Ignoring D&D as the one example everyone knows about, here are some others:

  • Gamma World 1st-2nd-3rd editions are all right around 64 page booklets. The later two add in an intro adventure that adds some page count. It's incredible the amount of time we spent playing in these. Years and years of fun from one 64-page book and some adventures plus a whole lot of imagination and paper.
  • Original Traveller: three 48 page books that covered a fairly detailed character generation system, task resolution, combat, ship construction and combat, and system generation. We played for years with this just set and maybe an adventure. We did pick up supplements but the core box alone was a ton of material.
  • Marvel Super Heroes: a 16 page intro book and a 48 page campaign book along with some stat cards for famous characters had us off to the races. That universal table covered everything in a short and sweet way. There were adventures of course, but most of the early supplements added official writeups for Marvel characters, not new rules. 
Looking at my shelves and thinking back most of those early games and adventures were under 200 pages total even with a full boxed set treatment. Most of the time the ideas was "here is how to play mechanically, here are some adventure ideas, and here are a few notes about a setting" and that was it! Nowadays though the books are better in a lot of ways I think you could trim a lot of them back by a third to a half and it would only improve them. 

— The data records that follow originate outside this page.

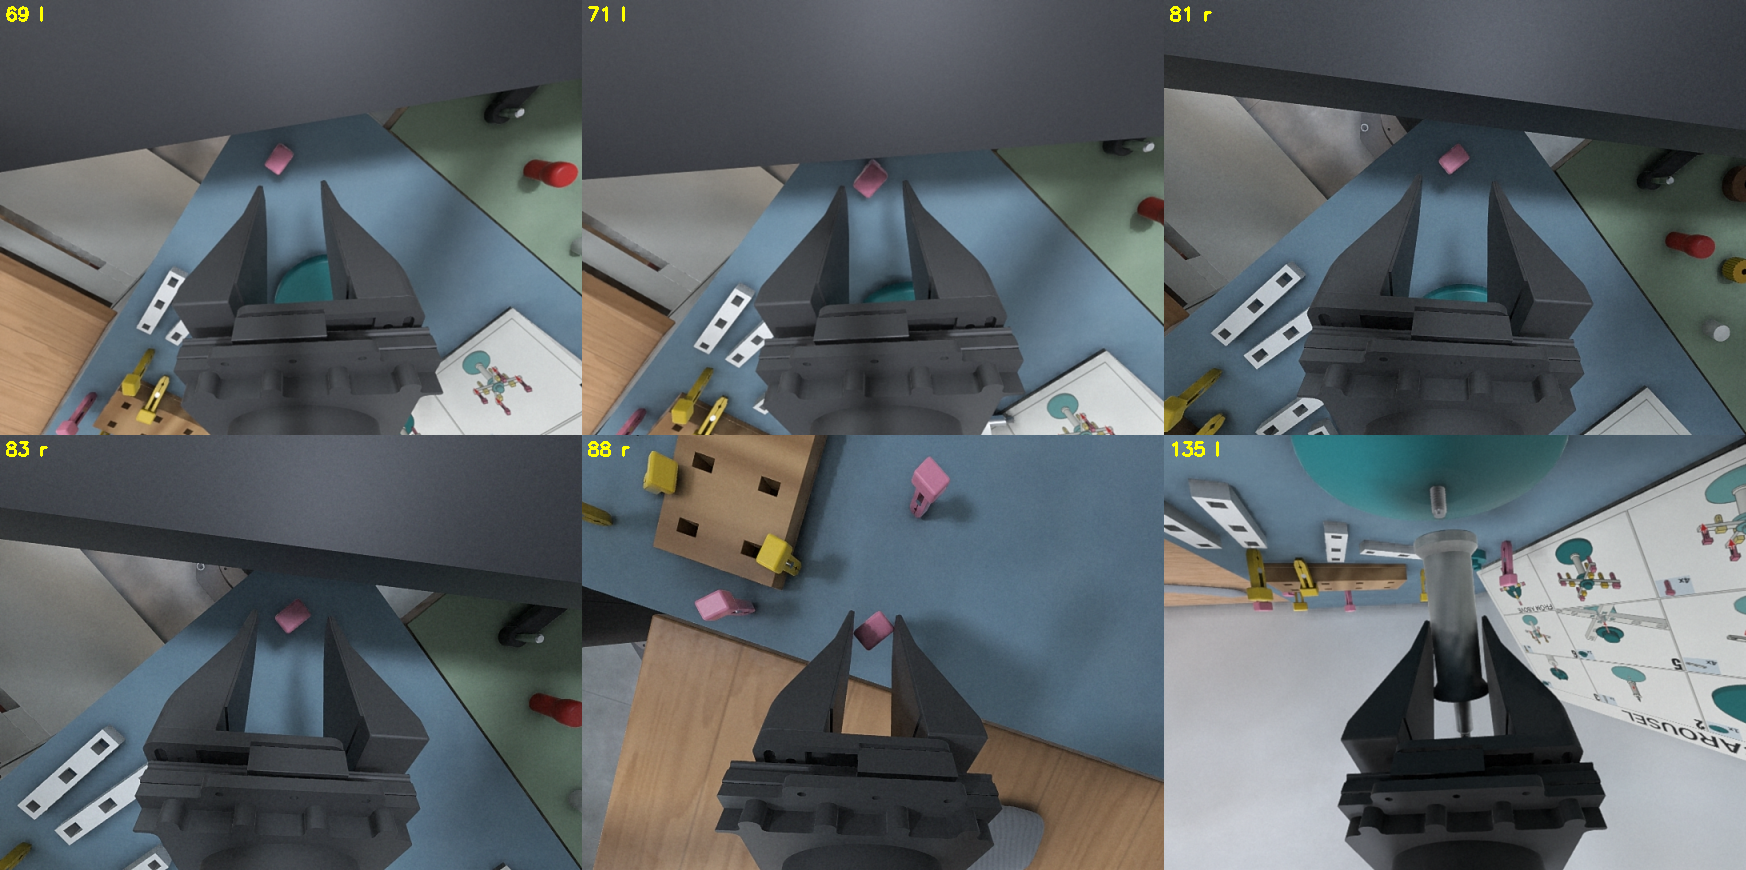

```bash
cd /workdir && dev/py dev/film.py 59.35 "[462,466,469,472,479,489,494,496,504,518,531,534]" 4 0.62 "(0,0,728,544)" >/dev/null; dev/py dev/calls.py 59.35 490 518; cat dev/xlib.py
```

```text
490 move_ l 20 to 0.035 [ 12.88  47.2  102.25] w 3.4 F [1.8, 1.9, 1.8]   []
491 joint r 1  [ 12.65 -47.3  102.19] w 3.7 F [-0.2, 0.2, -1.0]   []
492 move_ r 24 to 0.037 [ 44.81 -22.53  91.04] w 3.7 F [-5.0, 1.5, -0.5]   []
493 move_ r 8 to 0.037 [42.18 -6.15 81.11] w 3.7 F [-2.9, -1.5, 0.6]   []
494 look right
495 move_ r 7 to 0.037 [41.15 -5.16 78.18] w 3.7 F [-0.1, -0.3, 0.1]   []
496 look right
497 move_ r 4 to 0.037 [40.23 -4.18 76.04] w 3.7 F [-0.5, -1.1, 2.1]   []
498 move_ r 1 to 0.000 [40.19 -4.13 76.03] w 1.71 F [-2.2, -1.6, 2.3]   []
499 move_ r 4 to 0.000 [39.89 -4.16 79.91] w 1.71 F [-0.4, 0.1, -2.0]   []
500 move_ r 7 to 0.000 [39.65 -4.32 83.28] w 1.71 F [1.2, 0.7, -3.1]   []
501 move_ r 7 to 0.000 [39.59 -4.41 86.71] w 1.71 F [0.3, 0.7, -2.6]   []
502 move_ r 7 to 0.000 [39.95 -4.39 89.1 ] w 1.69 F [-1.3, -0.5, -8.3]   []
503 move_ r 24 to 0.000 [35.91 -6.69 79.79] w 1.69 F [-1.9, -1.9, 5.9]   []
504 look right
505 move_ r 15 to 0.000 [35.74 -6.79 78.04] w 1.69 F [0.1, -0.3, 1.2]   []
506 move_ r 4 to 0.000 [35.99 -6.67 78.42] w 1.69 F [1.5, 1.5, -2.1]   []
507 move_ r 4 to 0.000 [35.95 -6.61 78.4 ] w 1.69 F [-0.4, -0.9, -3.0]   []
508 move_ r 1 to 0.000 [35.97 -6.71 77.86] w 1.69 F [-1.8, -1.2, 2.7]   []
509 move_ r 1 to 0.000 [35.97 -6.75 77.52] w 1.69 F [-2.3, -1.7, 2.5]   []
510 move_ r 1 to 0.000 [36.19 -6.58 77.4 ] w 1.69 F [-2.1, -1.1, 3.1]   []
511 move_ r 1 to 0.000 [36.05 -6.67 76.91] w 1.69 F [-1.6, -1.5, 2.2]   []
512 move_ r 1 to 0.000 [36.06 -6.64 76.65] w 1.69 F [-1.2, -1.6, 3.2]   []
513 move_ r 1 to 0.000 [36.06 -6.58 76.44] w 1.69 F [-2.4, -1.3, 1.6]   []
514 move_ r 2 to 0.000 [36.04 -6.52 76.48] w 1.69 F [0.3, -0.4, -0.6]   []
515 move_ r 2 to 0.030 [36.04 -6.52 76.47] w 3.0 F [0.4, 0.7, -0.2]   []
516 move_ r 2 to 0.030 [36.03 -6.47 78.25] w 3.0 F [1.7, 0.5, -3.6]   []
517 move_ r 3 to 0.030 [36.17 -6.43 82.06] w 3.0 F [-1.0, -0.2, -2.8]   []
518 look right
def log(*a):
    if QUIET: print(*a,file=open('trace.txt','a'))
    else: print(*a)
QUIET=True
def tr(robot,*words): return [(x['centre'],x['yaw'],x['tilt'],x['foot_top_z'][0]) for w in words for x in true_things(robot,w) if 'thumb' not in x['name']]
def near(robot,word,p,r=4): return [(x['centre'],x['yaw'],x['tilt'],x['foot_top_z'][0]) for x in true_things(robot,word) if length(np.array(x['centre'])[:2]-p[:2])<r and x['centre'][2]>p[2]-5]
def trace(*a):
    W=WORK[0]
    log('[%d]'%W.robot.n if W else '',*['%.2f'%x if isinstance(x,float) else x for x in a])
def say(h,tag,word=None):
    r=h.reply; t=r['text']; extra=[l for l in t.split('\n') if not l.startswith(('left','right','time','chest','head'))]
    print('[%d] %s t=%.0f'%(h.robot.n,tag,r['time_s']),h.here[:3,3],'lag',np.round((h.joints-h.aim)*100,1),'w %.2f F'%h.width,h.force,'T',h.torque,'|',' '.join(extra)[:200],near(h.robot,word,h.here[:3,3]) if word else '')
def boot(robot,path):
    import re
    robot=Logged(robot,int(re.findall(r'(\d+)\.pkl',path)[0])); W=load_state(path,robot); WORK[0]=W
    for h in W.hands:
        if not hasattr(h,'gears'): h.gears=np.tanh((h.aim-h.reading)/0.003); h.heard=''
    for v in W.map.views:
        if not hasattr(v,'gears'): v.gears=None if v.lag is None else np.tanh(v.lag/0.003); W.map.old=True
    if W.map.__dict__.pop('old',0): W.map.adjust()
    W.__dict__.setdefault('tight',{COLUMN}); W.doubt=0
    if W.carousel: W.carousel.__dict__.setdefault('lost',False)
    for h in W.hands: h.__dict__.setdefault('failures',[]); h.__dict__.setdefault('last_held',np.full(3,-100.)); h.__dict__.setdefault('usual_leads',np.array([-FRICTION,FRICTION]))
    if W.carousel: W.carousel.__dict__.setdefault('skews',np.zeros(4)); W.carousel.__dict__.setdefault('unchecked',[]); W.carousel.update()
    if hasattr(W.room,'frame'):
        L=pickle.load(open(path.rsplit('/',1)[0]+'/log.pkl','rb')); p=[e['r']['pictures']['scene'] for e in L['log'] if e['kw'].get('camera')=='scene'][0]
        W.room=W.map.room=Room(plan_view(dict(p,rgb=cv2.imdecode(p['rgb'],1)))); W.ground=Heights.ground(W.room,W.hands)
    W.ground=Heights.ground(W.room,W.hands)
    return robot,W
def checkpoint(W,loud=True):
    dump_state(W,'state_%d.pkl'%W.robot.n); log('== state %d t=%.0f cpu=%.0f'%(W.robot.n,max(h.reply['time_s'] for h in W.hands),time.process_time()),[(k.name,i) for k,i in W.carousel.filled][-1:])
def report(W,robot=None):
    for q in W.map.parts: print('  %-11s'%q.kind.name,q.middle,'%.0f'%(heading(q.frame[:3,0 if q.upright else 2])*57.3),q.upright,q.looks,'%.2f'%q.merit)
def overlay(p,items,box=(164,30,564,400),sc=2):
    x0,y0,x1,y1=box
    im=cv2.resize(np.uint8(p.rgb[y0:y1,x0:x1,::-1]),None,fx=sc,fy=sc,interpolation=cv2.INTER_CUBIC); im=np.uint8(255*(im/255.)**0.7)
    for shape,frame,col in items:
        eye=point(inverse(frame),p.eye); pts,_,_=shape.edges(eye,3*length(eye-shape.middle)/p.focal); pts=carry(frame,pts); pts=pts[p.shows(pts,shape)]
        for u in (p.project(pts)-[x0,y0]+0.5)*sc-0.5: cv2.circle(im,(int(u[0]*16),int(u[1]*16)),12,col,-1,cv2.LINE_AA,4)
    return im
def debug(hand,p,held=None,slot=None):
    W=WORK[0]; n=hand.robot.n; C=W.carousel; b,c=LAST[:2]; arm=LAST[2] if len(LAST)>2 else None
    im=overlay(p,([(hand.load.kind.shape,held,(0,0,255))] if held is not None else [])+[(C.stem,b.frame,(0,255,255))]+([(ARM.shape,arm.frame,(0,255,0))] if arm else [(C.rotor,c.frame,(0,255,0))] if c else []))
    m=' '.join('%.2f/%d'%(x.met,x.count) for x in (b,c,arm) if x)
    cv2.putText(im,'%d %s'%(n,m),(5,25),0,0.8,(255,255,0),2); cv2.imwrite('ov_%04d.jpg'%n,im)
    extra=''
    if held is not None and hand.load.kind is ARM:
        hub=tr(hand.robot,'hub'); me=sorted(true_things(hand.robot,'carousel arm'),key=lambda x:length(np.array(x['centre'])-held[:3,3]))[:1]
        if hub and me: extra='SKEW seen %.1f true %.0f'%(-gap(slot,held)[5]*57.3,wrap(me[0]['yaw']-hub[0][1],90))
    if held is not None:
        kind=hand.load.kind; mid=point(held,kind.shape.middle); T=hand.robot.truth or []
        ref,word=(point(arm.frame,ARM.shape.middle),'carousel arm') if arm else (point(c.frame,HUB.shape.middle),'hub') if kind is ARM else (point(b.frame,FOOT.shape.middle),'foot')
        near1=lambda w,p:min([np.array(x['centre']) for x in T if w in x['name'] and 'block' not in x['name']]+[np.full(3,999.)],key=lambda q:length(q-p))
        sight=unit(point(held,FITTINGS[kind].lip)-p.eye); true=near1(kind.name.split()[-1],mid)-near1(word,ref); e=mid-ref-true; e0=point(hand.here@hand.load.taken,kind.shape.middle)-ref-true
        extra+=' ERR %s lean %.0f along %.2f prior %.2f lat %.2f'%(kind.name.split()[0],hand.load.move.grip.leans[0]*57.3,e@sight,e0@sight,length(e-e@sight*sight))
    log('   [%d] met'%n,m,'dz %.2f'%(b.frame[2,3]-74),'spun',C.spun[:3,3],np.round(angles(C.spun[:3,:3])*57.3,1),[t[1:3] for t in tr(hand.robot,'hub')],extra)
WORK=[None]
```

In most cases you get a bunch of pages on character creation, but you're going to get "advanced" character creation a month or two after the book releases with even more options. This is not new, Traveller in particular pioneered the "extra book for each character type" approach in the early 80's. Why not make a conscious effort to go minimal on this if you're just going to redo it anyway?

You get a chapter on the setting in the core book, but you're going to get another big book on the setting anyway in most cases, plus you may get regional or era-type sourcebooks that go into far more detail as well. Can we separate rules and setting as a matter of routine?

My #1 example of a game that does the most with the fewest words is this:


The 1st & 2nd editions of Champions gave us a detailed system for creating and playing superheroes in 80 pages. The boxed set added a 16-page adventure that added some ideas on locations and plot, an ongoing enemy organization, and some additional villains but even counting that you had a complete superhero solution in under 100 pages. I think that's pretty remarkable. Later editions may have ballooned it up into far more than that but in the early days Champions was one efficient little game system.